«Precariato ai minimi storici, e gli Ata ora sono più tutelati»: l'intervento di Stefania Galli sul Trentino.

pubblicato 17 set 2018, 01:16 da CISL Scuola
Presto il precariato sarà ridotto ai livelli fisiologici. Ora il personale Ata ha un contratto completo che permette nuovi concorsi ed evita le esternalizzazioni. Il trilinguismo va portato avanti attraverso docenti specializzati. L'alternanza scuola-lavoro va rivista secondo le specificità degli istituti». Stefania Galli, segretario Cisl Scuola Trentino commenta positivamente gli sviluppi nel mondo della scuola: «Sono state fatte tutte le assunzioni possibili, sia tra i docenti che nel personale Ata. I docenti ora hanno spesso un contratto che li rassicura e consente una migliore pianificazione didattica. Le stabilizzazioni previste in autunno e che avranno effetto nel 2019 andranno a ridurre il precariato ai minimi fisiologici». Sulla "scomparsa" del precariato dalla scuola trentina, Galli sottolinea come una certa soglia di "flessibilità" sia irrinunciabile: «Se c'è l’esigenza di una supplenza non si può lasciare una cattedra vuota. Il problema è che in questi anni le supplenze sono state superiori ad ogni necessità». Sulla revisione del contratto del personale Ata, Galli si dice soddisfatta: «Due anni fa c’è stata una prima stabilizzazione per il personale Ata, con aumenti salariali del 2-3%. Il contratto che abbiamo firmato contiene elementi positivi: sancisce che il servizio non può essere esternalizzato e che il bidello è l’operatore di riferimento per dare una mano, ad esempio, al ragazzo con difficoltà.
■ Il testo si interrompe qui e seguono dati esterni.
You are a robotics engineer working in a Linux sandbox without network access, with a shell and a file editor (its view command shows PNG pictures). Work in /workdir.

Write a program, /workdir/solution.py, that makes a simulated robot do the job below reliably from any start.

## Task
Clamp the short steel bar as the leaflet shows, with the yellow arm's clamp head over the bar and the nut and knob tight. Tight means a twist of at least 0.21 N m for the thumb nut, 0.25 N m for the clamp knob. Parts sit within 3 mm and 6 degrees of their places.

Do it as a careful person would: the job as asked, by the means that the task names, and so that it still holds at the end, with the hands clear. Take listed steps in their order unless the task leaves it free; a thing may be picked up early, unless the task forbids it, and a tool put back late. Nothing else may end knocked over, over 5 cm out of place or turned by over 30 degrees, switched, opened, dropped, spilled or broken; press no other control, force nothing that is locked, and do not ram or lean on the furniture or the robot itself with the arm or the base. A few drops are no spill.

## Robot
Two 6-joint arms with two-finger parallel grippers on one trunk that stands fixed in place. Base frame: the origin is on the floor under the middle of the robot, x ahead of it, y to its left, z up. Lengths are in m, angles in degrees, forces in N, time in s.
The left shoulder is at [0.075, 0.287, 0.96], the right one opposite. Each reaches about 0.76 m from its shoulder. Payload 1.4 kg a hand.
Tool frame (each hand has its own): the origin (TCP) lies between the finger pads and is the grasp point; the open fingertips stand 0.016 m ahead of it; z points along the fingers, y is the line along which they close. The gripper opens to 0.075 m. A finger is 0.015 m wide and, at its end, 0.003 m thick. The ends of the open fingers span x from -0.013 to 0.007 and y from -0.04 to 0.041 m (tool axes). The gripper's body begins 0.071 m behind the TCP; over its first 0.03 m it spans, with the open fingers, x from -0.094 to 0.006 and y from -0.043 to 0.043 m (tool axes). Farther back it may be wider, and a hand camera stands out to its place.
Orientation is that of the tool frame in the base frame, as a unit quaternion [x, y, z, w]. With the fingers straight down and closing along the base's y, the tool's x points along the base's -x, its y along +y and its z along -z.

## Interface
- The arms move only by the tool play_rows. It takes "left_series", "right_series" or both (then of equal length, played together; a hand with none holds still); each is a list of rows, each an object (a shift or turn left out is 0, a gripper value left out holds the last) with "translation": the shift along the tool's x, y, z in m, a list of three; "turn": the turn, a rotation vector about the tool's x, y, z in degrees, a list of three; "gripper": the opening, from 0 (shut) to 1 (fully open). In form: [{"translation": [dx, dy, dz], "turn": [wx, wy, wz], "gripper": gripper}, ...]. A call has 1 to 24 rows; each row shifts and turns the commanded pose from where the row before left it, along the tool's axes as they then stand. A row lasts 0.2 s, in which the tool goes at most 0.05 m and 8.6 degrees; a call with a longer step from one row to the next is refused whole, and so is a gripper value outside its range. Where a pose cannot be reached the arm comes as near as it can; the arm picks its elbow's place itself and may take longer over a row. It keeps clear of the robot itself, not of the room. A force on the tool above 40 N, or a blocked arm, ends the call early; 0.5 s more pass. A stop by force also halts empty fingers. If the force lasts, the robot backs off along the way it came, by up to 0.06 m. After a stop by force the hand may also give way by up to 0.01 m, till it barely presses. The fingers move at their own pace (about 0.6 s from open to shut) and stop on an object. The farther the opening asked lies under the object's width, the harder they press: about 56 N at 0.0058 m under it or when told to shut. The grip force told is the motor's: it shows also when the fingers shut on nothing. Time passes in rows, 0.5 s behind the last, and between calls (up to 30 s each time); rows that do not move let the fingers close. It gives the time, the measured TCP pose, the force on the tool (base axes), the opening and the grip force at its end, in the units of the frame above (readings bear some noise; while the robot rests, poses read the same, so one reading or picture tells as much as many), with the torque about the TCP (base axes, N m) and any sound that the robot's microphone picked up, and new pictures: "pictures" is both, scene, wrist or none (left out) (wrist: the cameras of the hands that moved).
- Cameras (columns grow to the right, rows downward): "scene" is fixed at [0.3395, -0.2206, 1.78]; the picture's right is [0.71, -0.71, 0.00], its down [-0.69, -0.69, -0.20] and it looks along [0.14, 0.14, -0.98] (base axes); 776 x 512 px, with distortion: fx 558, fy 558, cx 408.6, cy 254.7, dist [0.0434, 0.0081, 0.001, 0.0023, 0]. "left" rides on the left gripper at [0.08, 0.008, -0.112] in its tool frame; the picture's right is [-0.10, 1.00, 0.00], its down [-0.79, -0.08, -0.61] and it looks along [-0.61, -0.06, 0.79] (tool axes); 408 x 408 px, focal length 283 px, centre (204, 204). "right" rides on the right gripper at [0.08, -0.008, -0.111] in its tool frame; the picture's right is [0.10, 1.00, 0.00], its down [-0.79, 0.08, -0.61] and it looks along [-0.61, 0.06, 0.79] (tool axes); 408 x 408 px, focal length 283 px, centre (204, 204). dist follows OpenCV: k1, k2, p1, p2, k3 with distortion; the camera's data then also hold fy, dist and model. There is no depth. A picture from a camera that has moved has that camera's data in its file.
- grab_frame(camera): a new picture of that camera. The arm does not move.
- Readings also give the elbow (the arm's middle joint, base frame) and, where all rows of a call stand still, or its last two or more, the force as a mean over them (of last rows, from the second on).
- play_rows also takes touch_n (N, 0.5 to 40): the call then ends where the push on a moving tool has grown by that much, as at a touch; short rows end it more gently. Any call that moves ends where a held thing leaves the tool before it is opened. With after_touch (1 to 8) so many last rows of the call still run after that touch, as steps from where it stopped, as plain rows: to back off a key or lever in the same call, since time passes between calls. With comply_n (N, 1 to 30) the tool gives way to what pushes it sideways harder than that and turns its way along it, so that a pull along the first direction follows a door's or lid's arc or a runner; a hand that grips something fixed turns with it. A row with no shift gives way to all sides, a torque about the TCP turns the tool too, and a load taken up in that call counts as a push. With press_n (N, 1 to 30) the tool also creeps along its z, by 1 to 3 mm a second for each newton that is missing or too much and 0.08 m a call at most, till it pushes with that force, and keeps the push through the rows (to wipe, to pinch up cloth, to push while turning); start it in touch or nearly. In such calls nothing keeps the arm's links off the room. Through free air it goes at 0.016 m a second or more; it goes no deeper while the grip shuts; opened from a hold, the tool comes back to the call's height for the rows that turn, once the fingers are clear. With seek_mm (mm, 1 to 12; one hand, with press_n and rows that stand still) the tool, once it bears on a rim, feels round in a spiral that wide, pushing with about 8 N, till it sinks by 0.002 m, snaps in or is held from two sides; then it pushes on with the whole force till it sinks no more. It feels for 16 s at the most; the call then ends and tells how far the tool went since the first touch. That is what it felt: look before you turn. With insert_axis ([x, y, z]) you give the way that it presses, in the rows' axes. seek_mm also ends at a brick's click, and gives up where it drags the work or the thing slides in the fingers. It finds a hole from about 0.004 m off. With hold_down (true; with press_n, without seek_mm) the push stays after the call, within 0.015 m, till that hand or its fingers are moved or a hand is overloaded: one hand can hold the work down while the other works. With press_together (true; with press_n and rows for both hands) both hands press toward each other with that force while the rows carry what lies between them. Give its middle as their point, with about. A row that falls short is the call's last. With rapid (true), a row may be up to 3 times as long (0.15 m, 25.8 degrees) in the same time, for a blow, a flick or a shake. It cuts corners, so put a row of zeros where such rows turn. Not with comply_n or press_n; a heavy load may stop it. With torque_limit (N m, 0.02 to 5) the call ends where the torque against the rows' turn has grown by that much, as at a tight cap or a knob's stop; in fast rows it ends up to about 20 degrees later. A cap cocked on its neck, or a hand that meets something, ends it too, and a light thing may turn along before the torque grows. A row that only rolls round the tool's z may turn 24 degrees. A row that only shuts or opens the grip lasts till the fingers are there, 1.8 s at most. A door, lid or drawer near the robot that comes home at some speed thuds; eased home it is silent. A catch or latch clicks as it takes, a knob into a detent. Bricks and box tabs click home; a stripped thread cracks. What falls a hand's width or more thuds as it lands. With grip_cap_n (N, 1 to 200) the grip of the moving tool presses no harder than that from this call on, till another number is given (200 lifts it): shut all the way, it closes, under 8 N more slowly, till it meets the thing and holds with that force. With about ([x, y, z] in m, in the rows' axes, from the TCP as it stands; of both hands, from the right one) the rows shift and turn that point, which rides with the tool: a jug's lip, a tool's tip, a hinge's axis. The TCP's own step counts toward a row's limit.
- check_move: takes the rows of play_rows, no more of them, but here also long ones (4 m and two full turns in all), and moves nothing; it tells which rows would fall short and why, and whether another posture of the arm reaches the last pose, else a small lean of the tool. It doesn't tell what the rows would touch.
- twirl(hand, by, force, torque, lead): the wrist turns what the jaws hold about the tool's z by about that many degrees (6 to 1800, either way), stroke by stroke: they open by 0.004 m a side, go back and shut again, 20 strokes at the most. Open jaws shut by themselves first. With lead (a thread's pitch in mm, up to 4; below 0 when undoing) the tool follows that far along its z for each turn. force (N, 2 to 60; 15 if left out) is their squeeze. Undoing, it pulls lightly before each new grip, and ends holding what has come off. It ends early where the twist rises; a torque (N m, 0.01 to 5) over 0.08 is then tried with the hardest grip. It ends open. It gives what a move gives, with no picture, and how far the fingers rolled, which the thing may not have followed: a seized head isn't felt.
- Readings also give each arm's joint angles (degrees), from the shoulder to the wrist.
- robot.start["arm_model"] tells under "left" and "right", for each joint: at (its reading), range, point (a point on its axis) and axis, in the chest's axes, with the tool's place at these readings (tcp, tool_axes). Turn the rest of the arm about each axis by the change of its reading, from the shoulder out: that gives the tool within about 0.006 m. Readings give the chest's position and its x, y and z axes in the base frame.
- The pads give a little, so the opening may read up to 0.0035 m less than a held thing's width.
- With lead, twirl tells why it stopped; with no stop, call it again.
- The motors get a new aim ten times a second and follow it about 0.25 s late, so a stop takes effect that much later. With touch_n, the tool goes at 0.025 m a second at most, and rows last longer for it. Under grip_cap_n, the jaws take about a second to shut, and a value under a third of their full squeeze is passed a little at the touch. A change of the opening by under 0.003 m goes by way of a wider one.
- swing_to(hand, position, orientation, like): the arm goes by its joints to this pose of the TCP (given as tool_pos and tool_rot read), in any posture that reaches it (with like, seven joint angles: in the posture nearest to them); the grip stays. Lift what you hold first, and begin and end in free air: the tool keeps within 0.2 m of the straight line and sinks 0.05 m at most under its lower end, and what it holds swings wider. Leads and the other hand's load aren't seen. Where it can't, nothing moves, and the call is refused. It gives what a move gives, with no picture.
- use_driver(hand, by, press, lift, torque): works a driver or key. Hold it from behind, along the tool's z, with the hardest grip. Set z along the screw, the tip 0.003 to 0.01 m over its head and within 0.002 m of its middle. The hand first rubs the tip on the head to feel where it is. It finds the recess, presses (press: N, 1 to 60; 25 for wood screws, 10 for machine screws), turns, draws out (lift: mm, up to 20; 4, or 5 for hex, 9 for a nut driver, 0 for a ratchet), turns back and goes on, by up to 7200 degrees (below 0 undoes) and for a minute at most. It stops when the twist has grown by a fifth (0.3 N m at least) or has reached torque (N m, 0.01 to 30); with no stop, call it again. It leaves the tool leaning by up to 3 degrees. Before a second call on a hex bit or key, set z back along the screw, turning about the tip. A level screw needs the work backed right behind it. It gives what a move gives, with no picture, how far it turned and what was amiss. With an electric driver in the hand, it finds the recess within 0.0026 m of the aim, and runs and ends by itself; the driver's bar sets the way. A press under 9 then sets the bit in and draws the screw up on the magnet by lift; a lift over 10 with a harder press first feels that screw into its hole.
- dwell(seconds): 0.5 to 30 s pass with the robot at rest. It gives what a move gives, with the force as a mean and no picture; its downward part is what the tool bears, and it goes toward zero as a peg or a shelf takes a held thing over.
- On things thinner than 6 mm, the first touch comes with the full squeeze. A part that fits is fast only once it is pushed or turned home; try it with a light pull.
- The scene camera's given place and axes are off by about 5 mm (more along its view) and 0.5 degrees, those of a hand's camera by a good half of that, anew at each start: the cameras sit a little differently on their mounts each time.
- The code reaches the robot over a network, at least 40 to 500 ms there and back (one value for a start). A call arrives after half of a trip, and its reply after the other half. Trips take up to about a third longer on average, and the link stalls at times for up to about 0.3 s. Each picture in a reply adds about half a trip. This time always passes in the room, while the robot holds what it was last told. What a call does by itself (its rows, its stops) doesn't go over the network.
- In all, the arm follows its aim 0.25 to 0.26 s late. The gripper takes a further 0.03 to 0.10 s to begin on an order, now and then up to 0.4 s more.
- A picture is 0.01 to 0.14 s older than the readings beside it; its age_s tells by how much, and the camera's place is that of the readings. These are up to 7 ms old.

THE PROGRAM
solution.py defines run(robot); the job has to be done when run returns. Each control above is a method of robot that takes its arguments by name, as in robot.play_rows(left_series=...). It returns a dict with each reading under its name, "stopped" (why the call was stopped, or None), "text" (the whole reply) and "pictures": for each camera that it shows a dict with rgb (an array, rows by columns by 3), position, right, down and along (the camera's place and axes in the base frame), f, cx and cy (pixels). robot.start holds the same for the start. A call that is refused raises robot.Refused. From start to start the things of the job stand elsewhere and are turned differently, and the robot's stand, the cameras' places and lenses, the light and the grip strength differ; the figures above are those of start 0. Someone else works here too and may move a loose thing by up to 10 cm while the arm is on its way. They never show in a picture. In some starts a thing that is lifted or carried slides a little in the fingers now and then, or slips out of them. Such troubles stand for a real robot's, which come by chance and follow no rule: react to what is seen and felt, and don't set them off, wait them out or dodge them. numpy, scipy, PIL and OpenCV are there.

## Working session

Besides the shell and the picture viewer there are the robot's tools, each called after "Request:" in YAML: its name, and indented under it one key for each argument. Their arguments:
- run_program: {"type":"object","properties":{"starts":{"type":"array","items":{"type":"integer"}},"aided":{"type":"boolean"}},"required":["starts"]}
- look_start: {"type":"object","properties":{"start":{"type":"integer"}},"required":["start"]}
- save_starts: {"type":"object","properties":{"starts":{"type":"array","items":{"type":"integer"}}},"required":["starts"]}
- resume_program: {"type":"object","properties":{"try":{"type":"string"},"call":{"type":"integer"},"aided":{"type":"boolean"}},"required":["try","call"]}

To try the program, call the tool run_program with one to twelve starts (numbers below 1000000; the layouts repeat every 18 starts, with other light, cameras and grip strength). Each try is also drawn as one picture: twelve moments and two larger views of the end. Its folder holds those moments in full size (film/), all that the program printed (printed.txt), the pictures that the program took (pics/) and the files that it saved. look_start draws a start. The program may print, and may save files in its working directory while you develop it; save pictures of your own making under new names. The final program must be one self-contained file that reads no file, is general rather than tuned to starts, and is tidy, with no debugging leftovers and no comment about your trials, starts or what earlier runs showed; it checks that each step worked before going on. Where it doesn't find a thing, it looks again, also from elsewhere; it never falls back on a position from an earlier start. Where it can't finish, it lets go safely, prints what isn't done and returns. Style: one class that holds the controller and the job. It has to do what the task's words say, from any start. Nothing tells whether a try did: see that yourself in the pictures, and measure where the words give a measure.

Inoltre si valorizza il ruolo degli assistenti tecnici, come quelli di laboratorio. Questo contratto è in scadenza a dicembre: potremo partire con la nuova contrattazione da una posizione migliore». Sulla valorizzazione del merito dei docenti, la Cisl rivendica: «Abbiamo ottenuto che i bonus siano elargiti attraverso una procedura concertata e non più calati dall’alto». Il progetto trilinguismo non solleva nessuna contrarietà di principio: «Il trilinguismo è un'opportunità per gli studenti, ma si è partiti in carenza di docenti formati. Va supportato su tutto il territorio, non affidato alla buona volontà dei docenti e delle singole realtà scolastiche».